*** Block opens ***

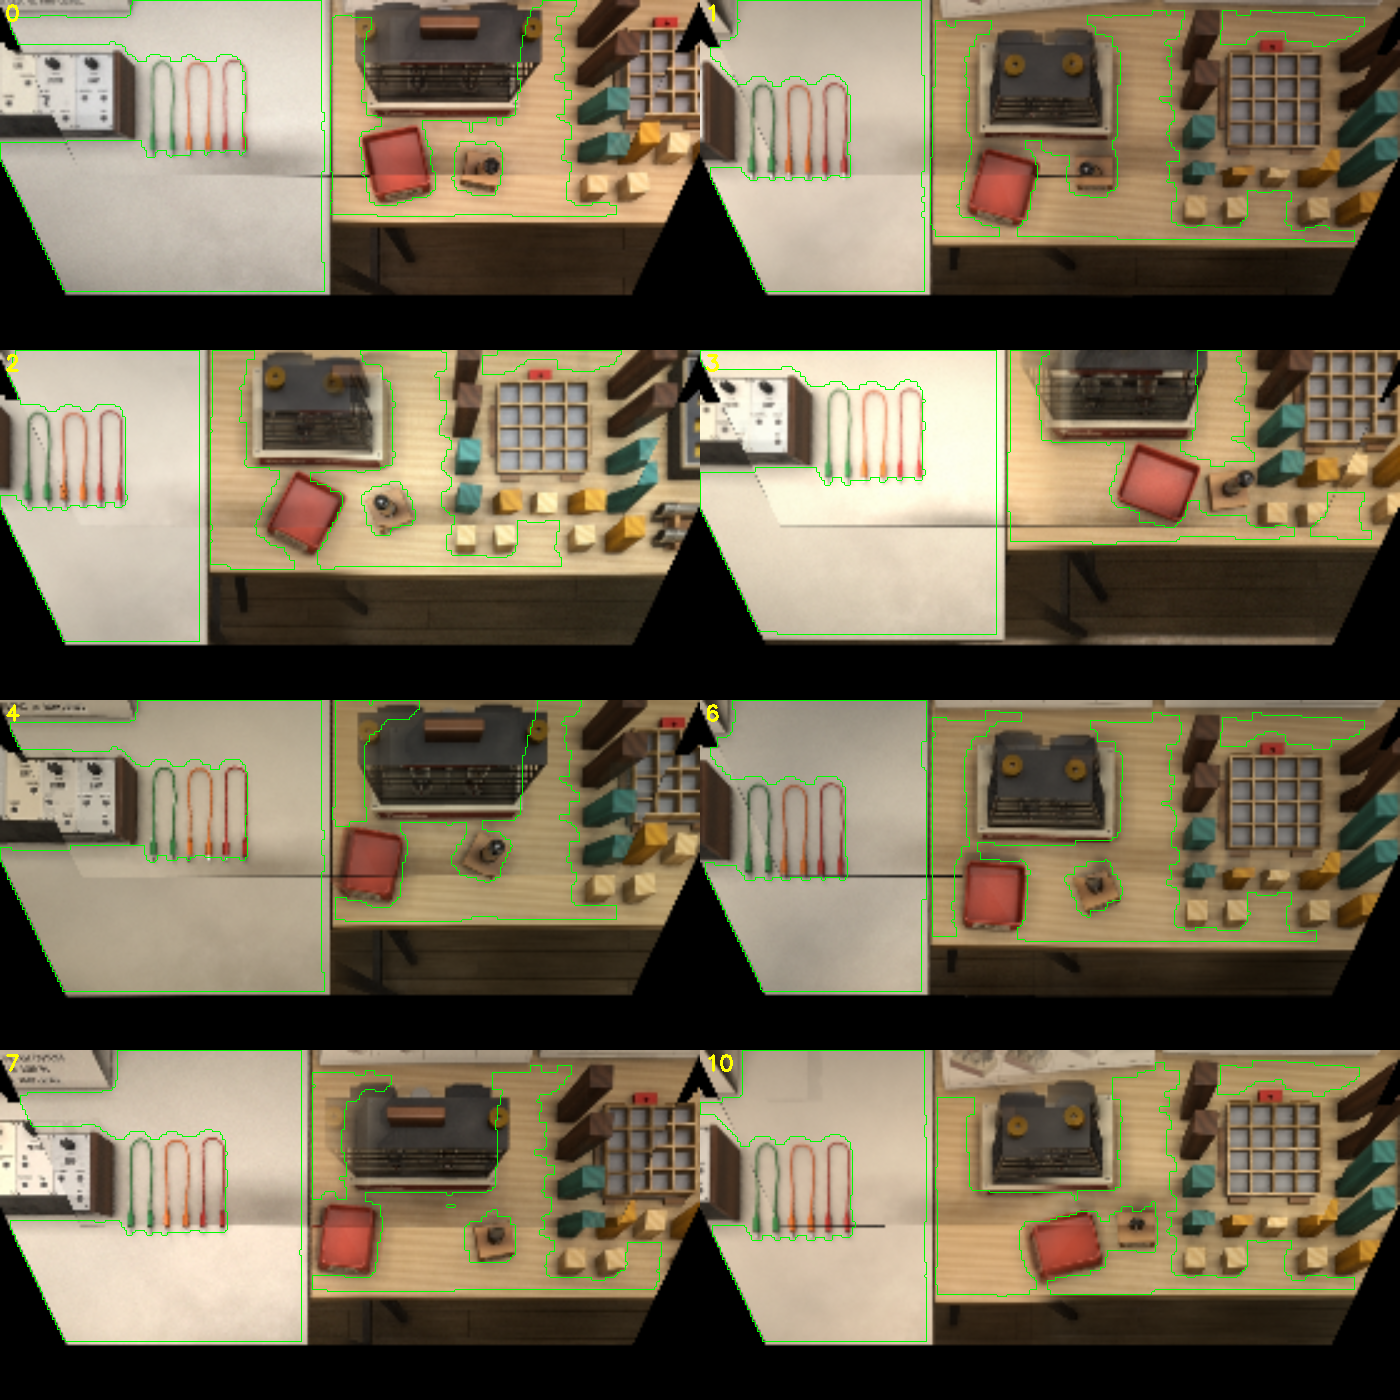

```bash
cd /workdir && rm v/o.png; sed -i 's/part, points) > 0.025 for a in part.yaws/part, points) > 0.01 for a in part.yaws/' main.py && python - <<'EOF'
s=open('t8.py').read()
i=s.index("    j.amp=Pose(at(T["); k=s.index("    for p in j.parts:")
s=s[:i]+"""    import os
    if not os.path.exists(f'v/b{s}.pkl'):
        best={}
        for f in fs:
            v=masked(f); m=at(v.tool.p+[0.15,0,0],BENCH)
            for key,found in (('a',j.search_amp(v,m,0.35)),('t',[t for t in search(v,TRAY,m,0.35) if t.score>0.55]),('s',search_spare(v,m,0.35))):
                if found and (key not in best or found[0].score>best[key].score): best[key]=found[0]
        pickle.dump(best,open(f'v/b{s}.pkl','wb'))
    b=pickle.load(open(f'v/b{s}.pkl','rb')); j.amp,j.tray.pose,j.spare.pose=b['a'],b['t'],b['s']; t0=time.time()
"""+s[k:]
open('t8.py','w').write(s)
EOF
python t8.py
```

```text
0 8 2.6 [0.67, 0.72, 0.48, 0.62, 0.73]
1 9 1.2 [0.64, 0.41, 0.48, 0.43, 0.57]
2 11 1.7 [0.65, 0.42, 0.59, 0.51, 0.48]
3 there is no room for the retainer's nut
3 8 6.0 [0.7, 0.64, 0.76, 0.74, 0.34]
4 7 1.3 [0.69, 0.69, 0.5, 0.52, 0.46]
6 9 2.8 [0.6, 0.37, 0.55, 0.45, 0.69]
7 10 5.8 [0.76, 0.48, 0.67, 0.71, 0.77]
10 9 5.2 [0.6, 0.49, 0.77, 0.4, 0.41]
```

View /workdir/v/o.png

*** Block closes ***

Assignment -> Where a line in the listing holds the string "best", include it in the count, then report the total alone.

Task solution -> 3